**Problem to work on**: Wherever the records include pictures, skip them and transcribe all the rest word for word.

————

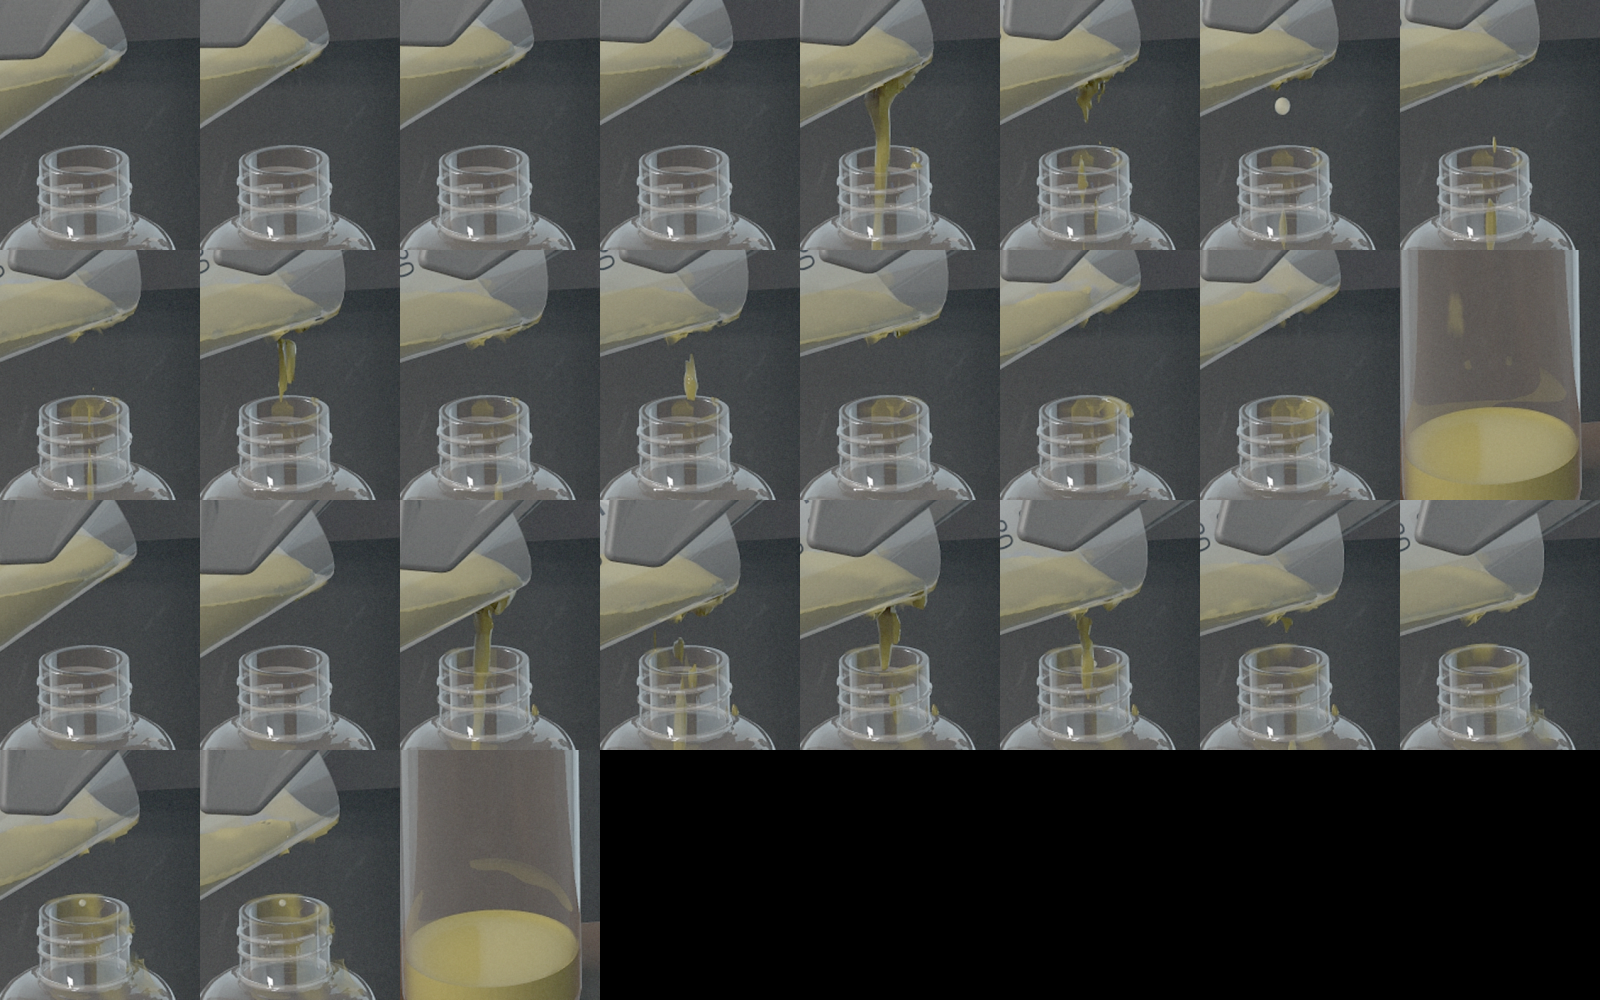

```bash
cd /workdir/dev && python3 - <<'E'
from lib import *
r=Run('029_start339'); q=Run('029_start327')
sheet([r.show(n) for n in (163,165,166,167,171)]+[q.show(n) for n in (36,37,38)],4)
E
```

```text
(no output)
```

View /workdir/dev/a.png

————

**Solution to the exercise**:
```bash
cd /workdir/dev && python3 - <<'E'
from lib import *
r=Run('029_start339'); q=Run('029_start327')
sheet([r.show(n) for n in (163,165,166,167,171)]+[q.show(n) for n in (36,37,38)],4)
E
```

```text
(no output)
```

View /workdir/dev/a.png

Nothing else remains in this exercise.